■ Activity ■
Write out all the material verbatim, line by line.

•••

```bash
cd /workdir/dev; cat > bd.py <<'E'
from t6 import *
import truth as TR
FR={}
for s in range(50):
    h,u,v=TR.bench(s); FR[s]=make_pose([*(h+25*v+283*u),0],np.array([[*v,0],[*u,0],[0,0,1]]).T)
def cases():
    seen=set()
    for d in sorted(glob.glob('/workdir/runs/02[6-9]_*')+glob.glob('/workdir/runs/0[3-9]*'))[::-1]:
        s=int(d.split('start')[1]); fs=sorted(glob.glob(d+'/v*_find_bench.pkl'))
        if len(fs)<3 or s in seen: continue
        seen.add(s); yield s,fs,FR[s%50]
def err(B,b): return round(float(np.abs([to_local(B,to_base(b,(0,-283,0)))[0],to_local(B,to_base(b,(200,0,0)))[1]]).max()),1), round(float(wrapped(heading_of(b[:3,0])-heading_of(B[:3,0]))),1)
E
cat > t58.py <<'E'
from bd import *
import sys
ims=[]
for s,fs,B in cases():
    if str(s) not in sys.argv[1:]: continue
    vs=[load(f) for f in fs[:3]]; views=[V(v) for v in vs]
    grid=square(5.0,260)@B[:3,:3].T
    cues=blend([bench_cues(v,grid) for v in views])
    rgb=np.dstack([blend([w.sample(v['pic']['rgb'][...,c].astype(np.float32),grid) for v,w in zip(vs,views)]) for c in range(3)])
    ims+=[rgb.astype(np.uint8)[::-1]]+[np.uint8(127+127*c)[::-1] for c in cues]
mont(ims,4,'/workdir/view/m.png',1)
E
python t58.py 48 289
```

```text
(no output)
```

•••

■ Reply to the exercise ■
```bash
cd /workdir/dev; cat > bd.py <<'E'
from t6 import *
import truth as TR
FR={}
for s in range(50):
    h,u,v=TR.bench(s); FR[s]=make_pose([*(h+25*v+283*u),0],np.array([[*v,0],[*u,0],[0,0,1]]).T)
def cases():
    seen=set()
    for d in sorted(glob.glob('/workdir/runs/02[6-9]_*')+glob.glob('/workdir/runs/0[3-9]*'))[::-1]:
        s=int(d.split('start')[1]); fs=sorted(glob.glob(d+'/v*_find_bench.pkl'))
        if len(fs)<3 or s in seen: continue
        seen.add(s); yield s,fs,FR[s%50]
def err(B,b): return round(float(np.abs([to_local(B,to_base(b,(0,-283,0)))[0],to_local(B,to_base(b,(200,0,0)))[1]]).max()),1), round(float(wrapped(heading_of(b[:3,0])-heading_of(B[:3,0]))),1)
E
cat > t58.py <<'E'
from bd import *
import sys
ims=[]
for s,fs,B in cases():
    if str(s) not in sys.argv[1:]: continue
    vs=[load(f) for f in fs[:3]]; views=[V(v) for v in vs]
    grid=square(5.0,260)@B[:3,:3].T
    cues=blend([bench_cues(v,grid) for v in views])
    rgb=np.dstack([blend([w.sample(v['pic']['rgb'][...,c].astype(np.float32),grid) for v,w in zip(vs,views)]) for c in range(3)])
    ims+=[rgb.astype(np.uint8)[::-1]]+[np.uint8(127+127*c)[::-1] for c in cues]
mont(ims,4,'/workdir/view/m.png',1)
E
python t58.py 48 289
```

```text
(no output)
```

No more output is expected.